Matt: Yes, see, I agree on all that. Ennis is best when he has a strong editorial hand and is working on a book with a strong theme. Preacher is, even with all its religious trappings, a Western and a love story. Hitman is a story about friendship and brotherhood. Punisher is about the wages of sin and cycles of violence. Even The Boys, which meanders, is about power and the abuses of it.

All of that is to say that, for me, Ennis needs a focus for a story beyond his almost pathological hatred of superheroes, which is on full display in the first issue of Batman: Reptilian.

Will: If cape hate is one of his pathologies, then so is sexual assault, and his reference to that was 100% unnecessary. In terms of the writing, I don’t think I cared for this at all — I already had a nasty taste in my mouth from the assault talk, and then he goes on to give us basically a British Batman. Did no one at DC read this dialogue? It’s ass.

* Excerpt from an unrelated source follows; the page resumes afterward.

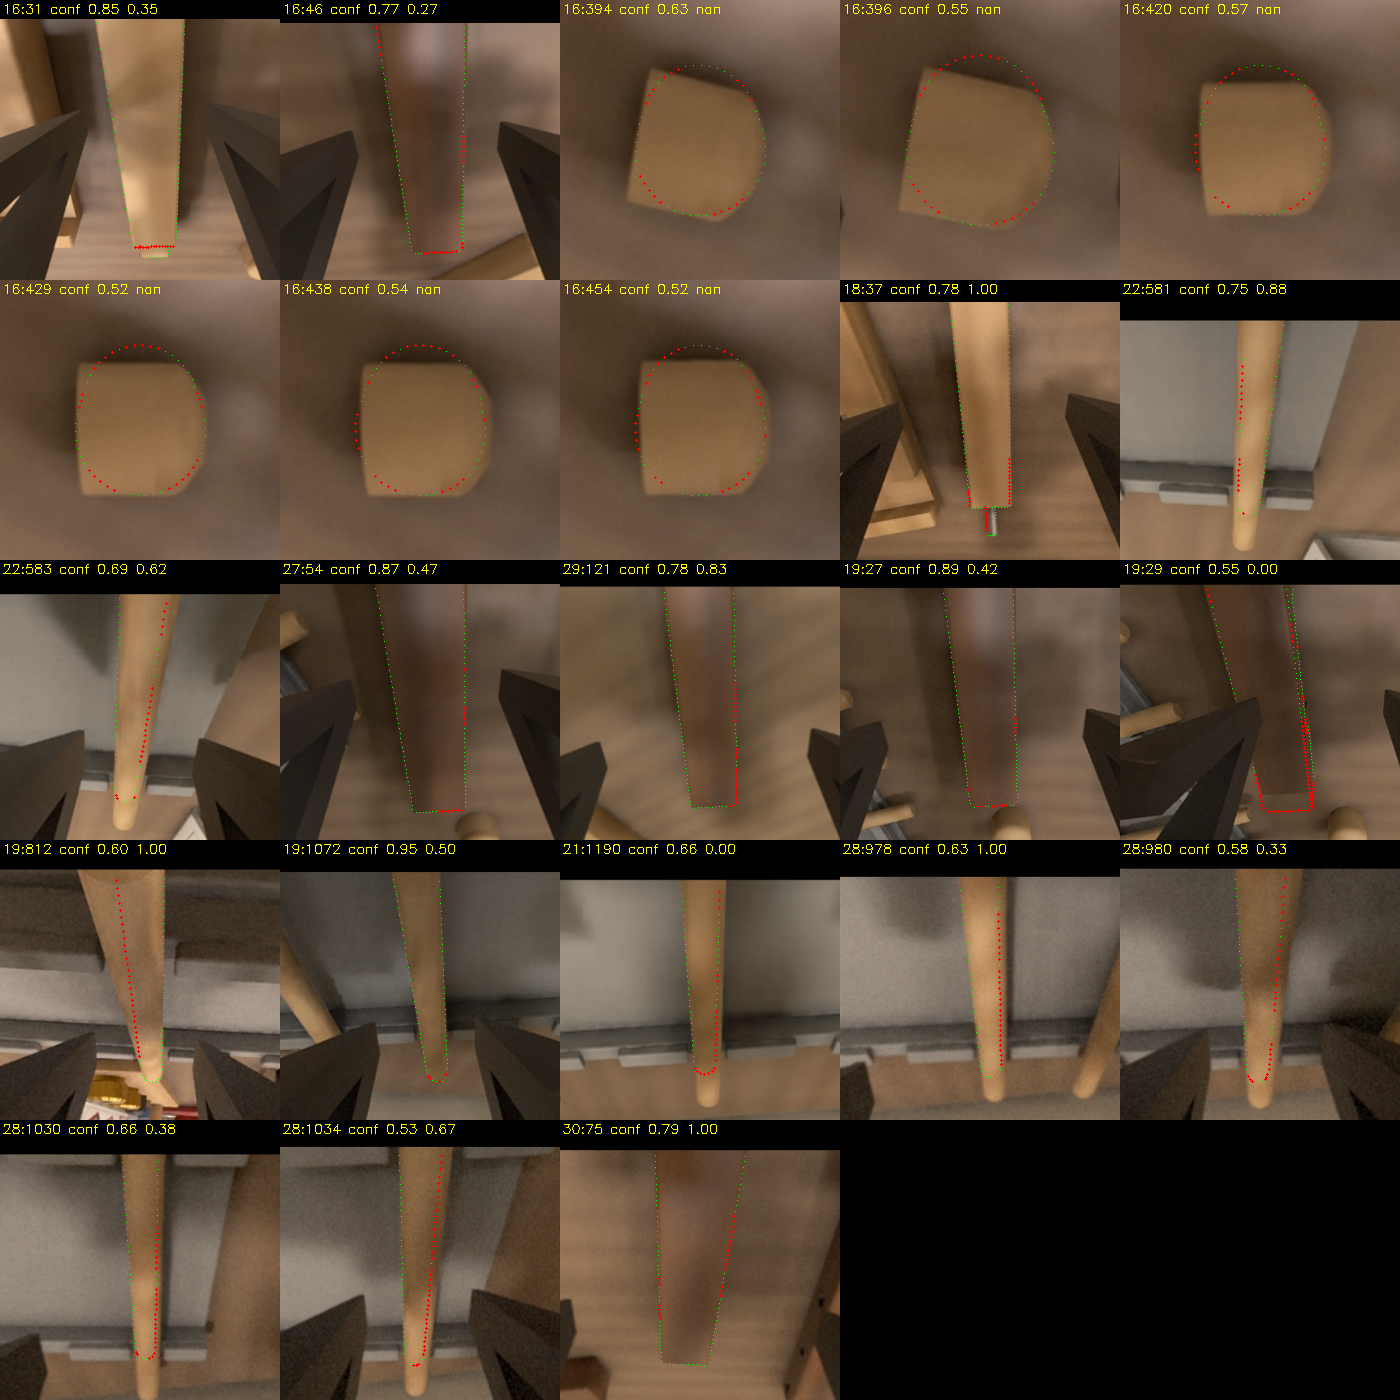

Matt: I wonder if they really did. It’s Black Label, so they might just let Ennis do anything as long as he’s not swearing up a storm. In an interview with CBR, Ennis said:

“What we’re talking about here is a billionaire aristocrat who beats up poor people, as well as the mentally ill. I don’t know what that has to do with a code of honor, but it certainly appeals to my sense of humor — which was probably my way into writing the character and the reason I enjoyed writing him more than I otherwise might have.”

Why would I want to read that book? If I like Batman, why would I read a story from a writer who clearly doesn’t? If I don’t like Batman, OK, maybe I read it so I have a writer who agrees with me, but that doesn’t seem fun.

Will: I edited “humour” into “humor” for spite. SPEAK AMERICAN, GARTH. I think any enjoyment I’m going to get out of this will have to come from ignoring the Batman parts and focusing exclusively on the Rogues Gallery getting mauled into squishy, fleshy bits, which brings me back to Crossed. Like, this book is going to look great, and it might be fun in spots, but I don’t think this will be good in any objective sense.

Matt: Yes, Liam Sharp is at the top of his game. This has an almost Simon Bisley-esque quality to it: all exaggerated bodies and weird angles, while still being absolutely recognizable as Liam Sharp.

Will: Good enough to make a man wish the script was better.

Bat-miscellany

  • Meghan Fitzmartin writes the Penguin backup this week. I really enjoyed the first part of her Tim Drake serial in Urban Legends, and I liked the way she wrote the Batgirls in this issue. Maybe let her do a longer story featuring these characters. I’d be all for it.
  • Note from DC editorial: Matt, you know girls can’t write Batman.
  • Note to DC: *sigh*
  • Note from DC: You got Mariko Tamaki. Be happy with that.

Matt Lazorwitz read his first comic at the age of five. It was Who's Who in the DC Universe #2, featuring characters whose names begin with B, which explains so much about his Batman obsession. He writes about comics he loves, and co-hosts the creator interview podcast WMQ&A with Dan Grote.